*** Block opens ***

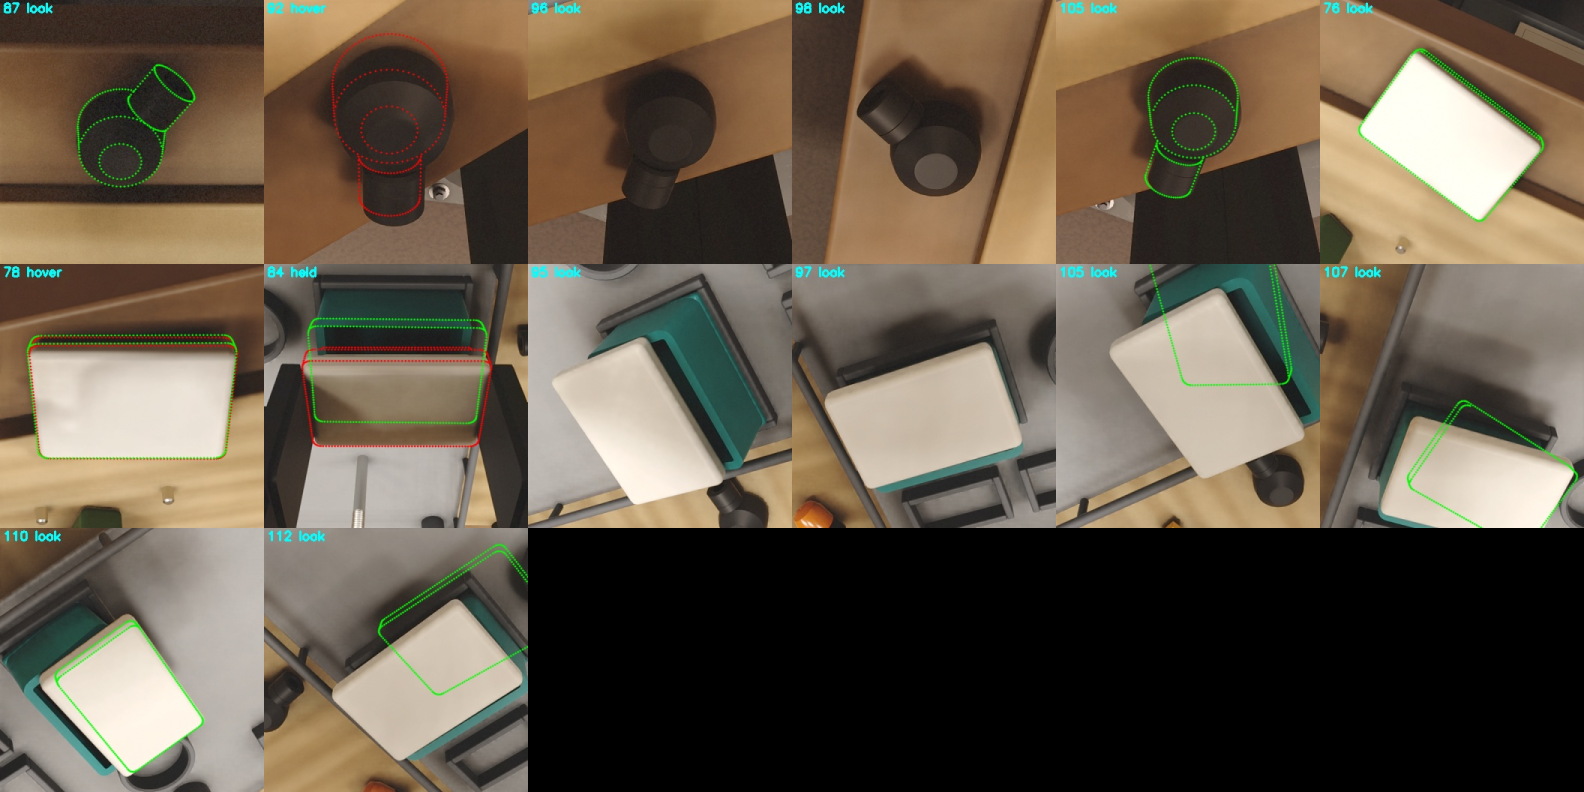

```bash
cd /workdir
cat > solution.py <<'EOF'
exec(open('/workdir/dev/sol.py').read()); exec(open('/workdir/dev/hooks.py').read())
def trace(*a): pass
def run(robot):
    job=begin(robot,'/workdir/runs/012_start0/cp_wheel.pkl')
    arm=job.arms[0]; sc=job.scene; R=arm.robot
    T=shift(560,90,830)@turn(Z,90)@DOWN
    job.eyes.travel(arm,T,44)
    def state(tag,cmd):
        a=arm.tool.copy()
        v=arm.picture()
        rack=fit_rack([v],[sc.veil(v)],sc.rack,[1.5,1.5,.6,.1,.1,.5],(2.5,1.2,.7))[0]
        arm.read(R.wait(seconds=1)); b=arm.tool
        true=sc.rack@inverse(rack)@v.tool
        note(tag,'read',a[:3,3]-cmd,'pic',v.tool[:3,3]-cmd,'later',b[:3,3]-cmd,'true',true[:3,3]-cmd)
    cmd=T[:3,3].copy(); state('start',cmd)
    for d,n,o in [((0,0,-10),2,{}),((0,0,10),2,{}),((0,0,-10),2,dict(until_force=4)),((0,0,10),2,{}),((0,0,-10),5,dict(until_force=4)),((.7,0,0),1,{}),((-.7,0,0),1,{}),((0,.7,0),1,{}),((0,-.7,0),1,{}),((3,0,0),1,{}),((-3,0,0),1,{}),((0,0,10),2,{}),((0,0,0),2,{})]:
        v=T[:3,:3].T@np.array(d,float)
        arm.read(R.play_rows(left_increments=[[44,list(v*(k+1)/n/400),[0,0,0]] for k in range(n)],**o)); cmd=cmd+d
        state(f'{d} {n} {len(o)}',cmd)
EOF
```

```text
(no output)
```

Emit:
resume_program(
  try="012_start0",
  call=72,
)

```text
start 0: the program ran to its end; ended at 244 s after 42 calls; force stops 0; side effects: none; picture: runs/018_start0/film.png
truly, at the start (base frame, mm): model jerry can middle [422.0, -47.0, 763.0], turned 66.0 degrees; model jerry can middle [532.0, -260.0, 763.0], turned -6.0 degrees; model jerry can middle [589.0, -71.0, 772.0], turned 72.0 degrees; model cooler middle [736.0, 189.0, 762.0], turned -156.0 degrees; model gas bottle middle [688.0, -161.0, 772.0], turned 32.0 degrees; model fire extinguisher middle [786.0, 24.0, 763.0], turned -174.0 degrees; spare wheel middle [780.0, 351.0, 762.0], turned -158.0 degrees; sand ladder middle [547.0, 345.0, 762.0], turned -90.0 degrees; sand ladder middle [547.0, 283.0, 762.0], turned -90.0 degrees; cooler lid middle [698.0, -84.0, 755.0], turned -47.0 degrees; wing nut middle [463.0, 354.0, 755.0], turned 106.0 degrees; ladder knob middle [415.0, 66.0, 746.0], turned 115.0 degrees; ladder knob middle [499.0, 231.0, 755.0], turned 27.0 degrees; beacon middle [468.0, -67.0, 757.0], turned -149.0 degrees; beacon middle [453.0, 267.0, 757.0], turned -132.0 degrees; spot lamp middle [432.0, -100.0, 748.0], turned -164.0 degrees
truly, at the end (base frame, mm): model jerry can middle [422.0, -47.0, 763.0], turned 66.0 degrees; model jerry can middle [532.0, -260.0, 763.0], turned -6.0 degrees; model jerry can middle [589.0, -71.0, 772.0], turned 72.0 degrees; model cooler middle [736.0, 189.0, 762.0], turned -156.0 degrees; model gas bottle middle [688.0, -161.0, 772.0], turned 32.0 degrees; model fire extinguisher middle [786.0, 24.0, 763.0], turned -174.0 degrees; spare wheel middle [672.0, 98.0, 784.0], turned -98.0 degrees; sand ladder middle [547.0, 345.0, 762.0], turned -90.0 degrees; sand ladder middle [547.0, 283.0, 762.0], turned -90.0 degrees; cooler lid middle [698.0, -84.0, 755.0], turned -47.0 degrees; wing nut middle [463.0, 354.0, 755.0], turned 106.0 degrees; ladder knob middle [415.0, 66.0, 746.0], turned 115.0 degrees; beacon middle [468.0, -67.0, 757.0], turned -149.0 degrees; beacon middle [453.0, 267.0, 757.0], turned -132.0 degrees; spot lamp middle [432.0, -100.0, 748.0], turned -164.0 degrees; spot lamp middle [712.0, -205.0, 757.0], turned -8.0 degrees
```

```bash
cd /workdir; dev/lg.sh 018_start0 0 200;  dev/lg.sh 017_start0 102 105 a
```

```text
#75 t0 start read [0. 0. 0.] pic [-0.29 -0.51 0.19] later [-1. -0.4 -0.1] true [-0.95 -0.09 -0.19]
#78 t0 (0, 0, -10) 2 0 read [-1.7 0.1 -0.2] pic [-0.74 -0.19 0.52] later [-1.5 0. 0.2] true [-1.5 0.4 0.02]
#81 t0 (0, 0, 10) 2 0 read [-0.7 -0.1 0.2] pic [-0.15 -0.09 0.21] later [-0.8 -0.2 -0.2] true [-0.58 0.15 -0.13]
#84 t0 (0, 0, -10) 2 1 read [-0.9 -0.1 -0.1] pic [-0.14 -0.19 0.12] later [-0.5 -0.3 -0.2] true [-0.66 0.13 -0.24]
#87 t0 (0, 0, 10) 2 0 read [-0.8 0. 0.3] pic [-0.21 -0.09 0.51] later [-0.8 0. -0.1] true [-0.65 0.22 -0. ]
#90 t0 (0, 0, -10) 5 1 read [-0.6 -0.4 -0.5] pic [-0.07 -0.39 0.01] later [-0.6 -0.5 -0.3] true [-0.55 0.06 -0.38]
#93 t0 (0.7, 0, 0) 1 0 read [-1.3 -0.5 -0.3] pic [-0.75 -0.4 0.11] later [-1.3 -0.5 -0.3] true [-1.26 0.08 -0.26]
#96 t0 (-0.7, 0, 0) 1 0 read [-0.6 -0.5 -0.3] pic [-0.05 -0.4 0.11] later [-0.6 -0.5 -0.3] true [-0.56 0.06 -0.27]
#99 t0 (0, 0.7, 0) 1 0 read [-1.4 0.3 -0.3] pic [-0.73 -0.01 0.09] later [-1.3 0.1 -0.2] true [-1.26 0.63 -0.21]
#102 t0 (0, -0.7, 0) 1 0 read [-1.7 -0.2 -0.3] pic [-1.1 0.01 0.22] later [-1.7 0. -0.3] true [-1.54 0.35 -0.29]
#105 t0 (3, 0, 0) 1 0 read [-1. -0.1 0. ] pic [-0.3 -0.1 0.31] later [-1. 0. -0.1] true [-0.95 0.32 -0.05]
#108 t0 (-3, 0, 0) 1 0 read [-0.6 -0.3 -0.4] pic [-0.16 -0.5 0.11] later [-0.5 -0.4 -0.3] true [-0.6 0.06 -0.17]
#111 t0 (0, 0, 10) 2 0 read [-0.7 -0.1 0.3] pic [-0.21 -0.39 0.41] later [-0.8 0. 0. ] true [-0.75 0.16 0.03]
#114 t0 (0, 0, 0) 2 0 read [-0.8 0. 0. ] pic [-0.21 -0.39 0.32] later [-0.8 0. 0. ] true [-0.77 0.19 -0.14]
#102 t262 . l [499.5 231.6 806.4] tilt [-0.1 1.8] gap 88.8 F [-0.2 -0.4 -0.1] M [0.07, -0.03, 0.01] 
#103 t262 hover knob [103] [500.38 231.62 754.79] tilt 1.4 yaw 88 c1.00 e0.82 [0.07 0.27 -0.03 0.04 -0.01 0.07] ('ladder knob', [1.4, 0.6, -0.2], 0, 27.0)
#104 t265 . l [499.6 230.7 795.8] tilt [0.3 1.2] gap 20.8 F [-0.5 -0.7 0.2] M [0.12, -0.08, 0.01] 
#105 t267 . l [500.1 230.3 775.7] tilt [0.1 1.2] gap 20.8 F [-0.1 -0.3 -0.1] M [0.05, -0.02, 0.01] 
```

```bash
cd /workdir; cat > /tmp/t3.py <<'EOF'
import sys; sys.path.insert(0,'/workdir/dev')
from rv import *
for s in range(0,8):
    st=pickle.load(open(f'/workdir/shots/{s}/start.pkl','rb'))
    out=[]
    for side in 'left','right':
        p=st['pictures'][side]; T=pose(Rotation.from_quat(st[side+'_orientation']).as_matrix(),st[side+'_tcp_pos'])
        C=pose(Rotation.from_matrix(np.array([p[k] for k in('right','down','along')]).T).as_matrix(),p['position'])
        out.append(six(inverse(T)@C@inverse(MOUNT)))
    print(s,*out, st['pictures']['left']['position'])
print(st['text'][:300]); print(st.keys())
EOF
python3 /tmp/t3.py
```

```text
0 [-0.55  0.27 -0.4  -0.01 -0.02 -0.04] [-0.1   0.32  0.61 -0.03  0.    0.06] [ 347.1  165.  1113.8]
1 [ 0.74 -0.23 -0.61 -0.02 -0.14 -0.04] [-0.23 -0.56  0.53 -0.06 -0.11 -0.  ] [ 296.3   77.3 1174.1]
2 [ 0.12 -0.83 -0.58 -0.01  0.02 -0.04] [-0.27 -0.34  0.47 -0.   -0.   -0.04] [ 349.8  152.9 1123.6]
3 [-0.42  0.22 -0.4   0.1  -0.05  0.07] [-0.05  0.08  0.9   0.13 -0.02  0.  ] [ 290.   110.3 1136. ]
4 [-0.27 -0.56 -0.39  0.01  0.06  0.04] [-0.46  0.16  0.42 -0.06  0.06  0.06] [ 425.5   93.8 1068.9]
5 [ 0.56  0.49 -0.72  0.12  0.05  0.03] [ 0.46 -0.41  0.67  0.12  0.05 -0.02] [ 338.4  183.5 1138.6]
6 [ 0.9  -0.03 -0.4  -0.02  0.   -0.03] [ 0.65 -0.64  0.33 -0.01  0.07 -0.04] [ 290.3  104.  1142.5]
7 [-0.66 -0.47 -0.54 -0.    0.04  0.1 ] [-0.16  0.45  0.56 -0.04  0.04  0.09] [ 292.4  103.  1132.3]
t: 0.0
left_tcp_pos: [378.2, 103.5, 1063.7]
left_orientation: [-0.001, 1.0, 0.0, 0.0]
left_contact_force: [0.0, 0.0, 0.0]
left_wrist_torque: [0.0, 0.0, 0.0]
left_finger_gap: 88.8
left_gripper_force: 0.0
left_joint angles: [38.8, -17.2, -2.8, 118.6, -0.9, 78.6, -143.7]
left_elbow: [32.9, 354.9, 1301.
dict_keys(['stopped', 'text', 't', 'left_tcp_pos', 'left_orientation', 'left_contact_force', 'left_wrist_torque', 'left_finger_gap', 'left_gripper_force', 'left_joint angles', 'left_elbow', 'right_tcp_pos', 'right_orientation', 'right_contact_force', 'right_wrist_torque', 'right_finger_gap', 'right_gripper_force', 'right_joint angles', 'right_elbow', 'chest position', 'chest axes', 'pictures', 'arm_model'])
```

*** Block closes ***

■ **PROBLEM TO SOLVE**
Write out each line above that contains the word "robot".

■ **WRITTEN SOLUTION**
def run(robot):
    job=begin(robot,'/workdir/runs/012_start0/cp_wheel.pkl')
    arm=job.arms[0]; sc=job.scene; R=arm.robot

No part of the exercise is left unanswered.